32e UrhG räumt dem Urheber sowohl in der alten als auch in der neuen Fassung einen Auskunftsanspruch auch gegen Dritte in Lizenzketten ein. Damit sind auch Unternehmen erfasst, die an der Verwertung des Werkes beteiligt sind. Neu ist allerdings, dass dieser Anspruch subsidiär zum Anspruch gegen den direkten Vertragspartner besteht – Ansprechpartner ist also auch bei Verwertungen in der Lizenzkette zunächst der eigene Vertragspartner des Urhebers.

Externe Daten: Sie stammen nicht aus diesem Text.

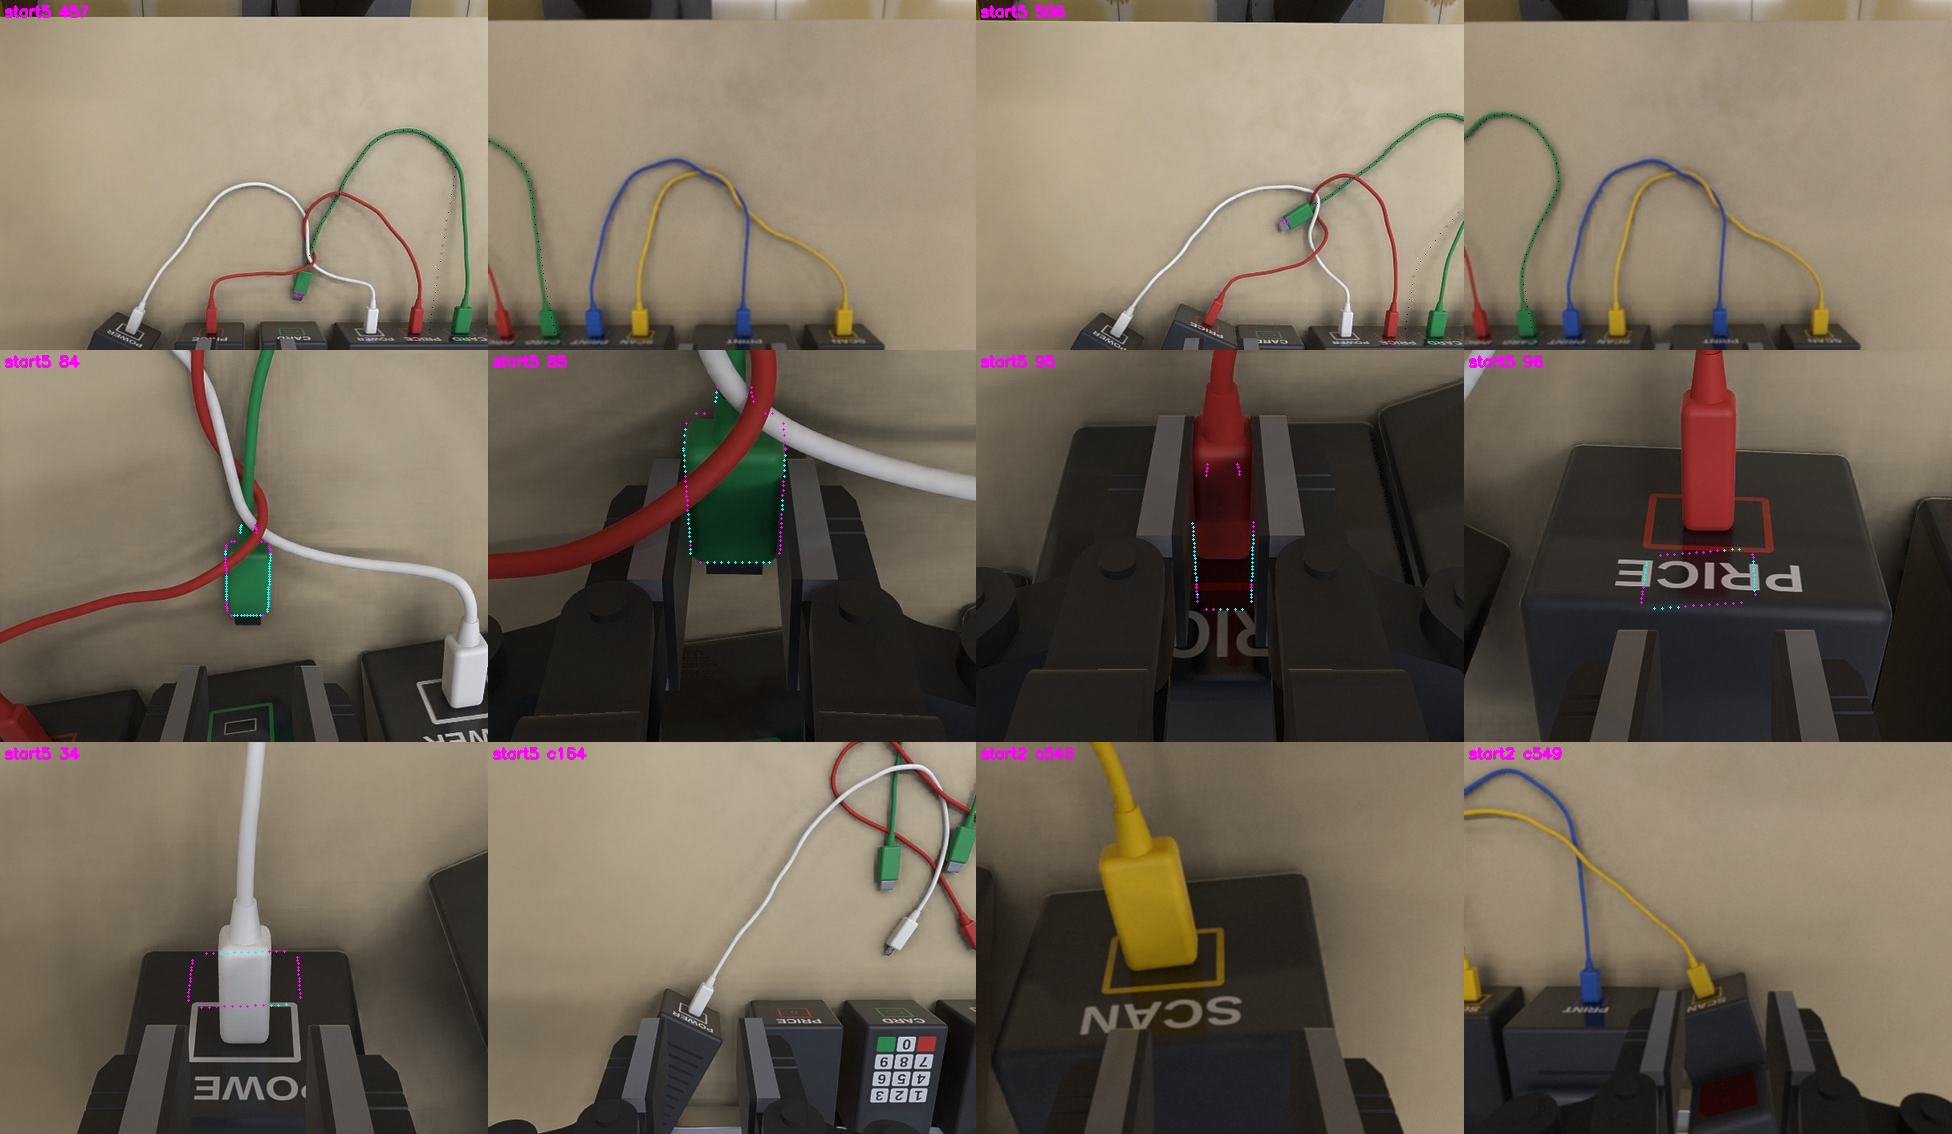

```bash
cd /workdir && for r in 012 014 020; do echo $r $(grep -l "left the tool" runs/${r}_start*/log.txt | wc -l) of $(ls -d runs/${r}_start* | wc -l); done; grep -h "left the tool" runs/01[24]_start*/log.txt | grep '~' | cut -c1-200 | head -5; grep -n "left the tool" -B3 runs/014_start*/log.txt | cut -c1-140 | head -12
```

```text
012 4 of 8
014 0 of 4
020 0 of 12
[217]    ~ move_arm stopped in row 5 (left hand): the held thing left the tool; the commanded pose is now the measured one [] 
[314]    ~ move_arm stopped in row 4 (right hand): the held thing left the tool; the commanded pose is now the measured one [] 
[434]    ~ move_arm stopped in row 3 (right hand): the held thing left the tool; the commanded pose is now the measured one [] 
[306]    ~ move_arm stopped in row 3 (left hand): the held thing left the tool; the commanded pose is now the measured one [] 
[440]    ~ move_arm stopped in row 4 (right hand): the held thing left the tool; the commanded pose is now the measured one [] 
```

Aber:Im Gegensatz zur bisherigen Regelung vor der Novellierung haben die Urheber kein Auskunftsrecht mehr, sondern die Verwerter sind verpflichtet, mindestens einmal jährlich Auskunft über den Umfang der Werknutzung und die daraus gezogenen Erträge und Vorteile zu erteilen. Die Auskunft ist erstmals ein Jahr nach Beginn der Werknutzung und nur für den Zeitraum der Werknutzung zu erteilen. Das bedeutet, dass jeder, der Werke nutzt, nicht nur eine saubere Dokumentation der Nutzung ermöglichen und durchführen muss, sondern auch daran denken sollte, die Auskunft tatsächlich zu erteilen. Andernfalls drohen in Zukunft Abmahnungen und andere Kosten. Bei Unternehmen, die viele Outsourcing-Aufträge an freie Mitarbeiter vergeben, könnten sogar größere Anpassungen der entsprechenden Verträge notwendig werden!